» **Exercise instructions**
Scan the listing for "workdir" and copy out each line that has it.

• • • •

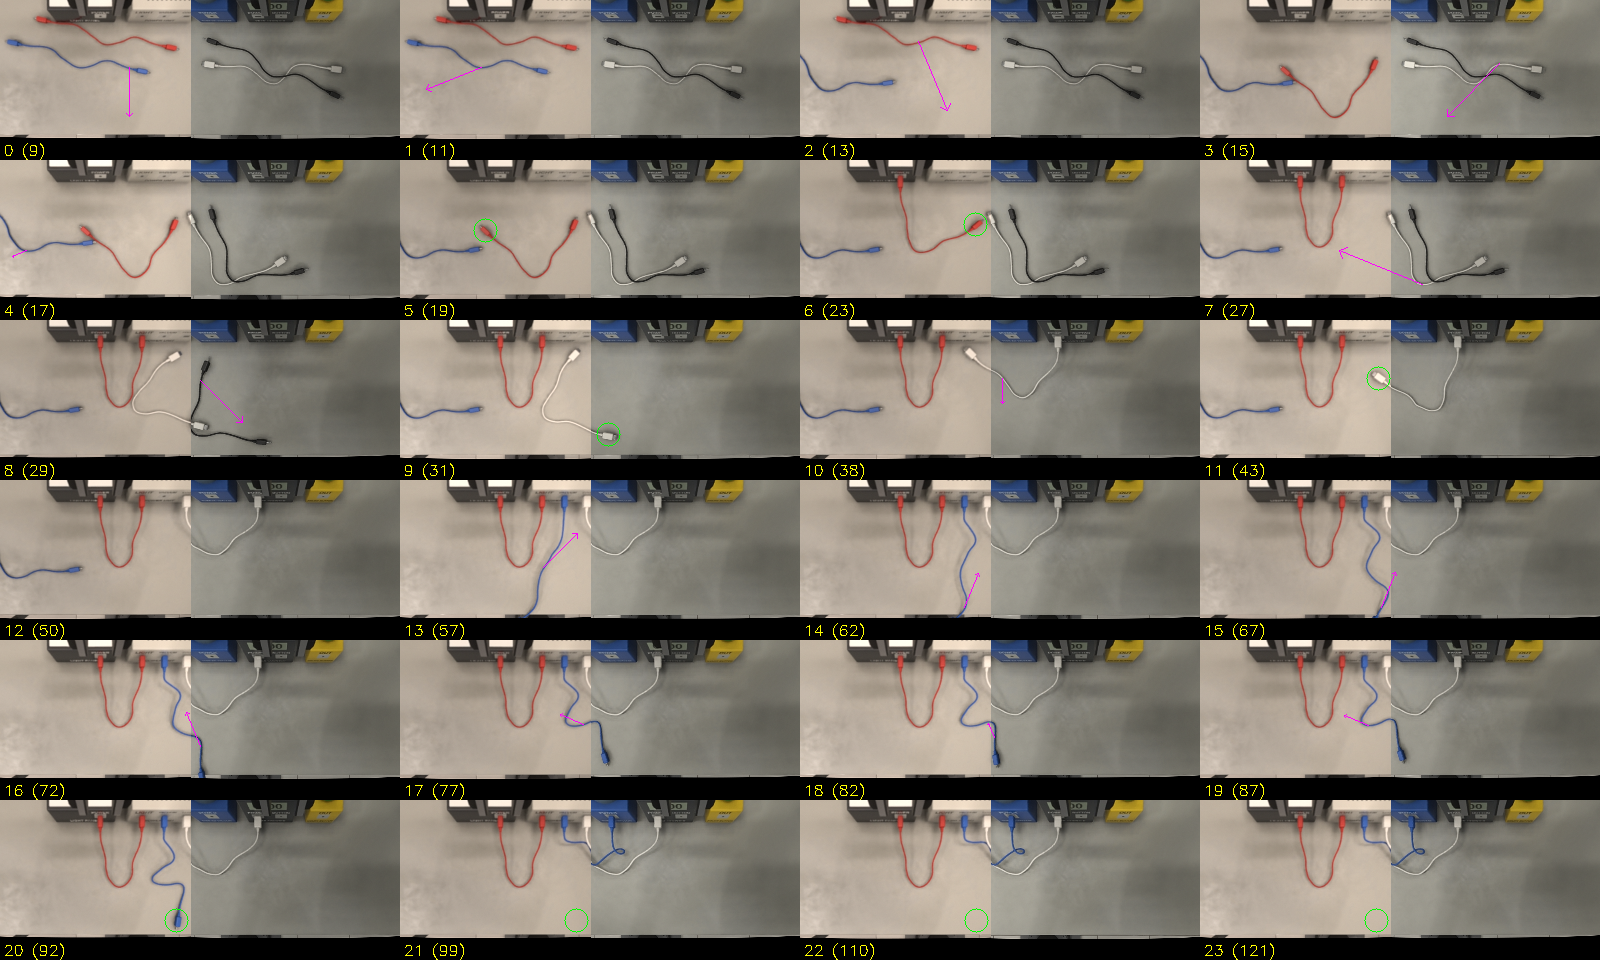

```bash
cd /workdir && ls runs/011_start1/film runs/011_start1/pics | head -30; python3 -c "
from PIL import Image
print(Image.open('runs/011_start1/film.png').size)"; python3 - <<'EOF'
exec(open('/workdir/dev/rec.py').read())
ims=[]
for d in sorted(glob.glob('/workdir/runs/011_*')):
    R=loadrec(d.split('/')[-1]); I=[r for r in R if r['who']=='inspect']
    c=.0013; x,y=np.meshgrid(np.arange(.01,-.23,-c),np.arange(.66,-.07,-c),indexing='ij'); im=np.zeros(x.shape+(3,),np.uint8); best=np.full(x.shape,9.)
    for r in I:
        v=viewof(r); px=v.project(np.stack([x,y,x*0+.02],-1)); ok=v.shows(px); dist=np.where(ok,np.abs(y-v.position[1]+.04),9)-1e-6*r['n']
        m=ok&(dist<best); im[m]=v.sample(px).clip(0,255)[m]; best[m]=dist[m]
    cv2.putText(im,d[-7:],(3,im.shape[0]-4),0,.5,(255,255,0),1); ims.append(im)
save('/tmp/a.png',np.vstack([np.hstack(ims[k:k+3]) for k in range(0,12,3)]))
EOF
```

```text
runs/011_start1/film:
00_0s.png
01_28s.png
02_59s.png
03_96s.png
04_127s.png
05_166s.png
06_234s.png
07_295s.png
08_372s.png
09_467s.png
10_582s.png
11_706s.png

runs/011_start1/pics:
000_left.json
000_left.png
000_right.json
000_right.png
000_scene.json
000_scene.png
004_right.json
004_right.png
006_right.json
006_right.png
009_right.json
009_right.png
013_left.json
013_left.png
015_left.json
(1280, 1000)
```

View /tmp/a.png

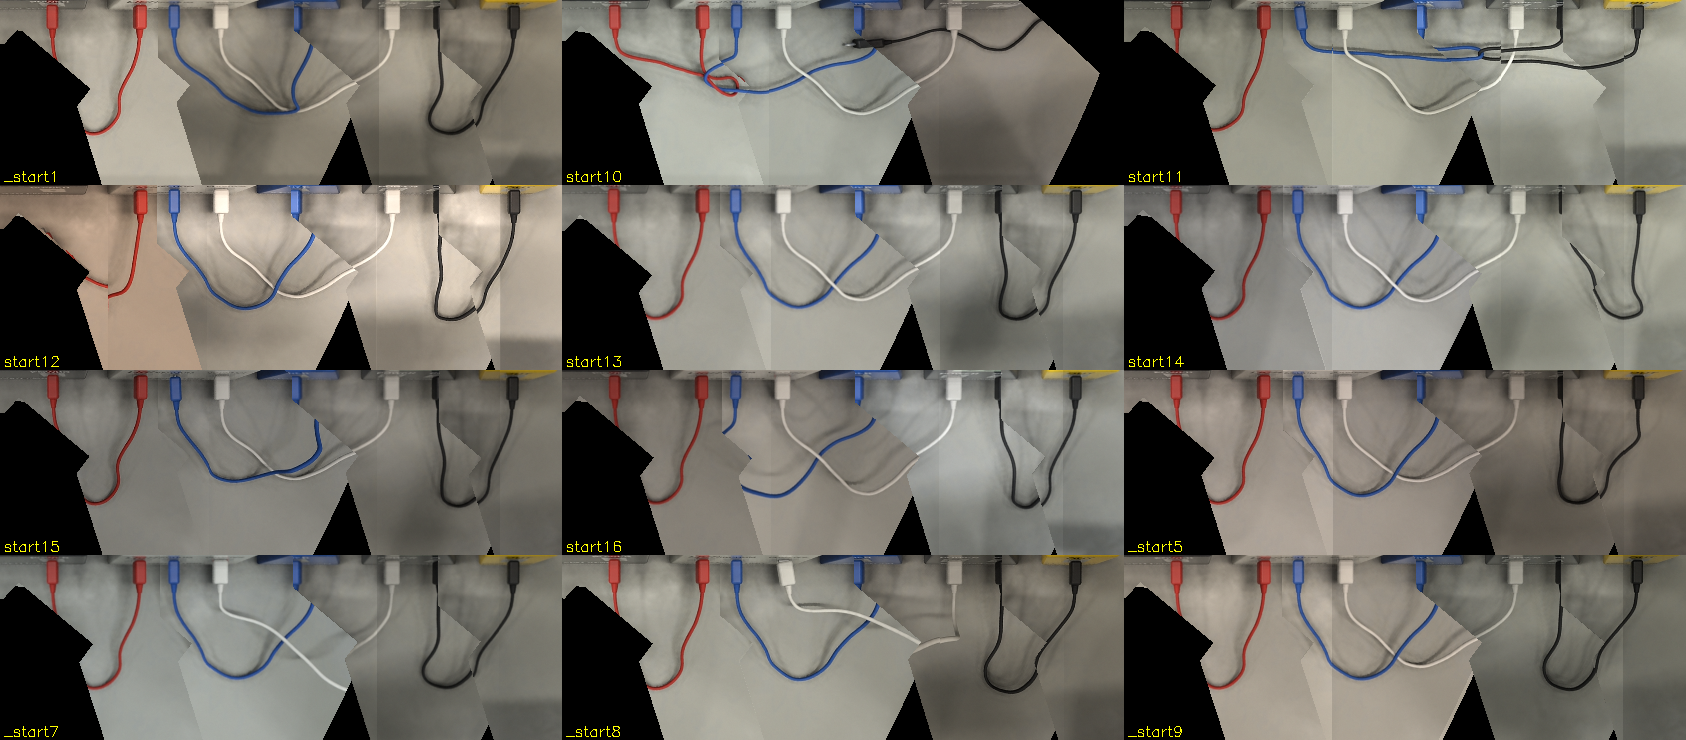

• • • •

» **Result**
cd /workdir && ls runs/011_start1/film runs/011_start1/pics | head -30; python3 -c "
exec(open('/workdir/dev/rec.py').read())
for d in sorted(glob.glob('/workdir/runs/011_*')):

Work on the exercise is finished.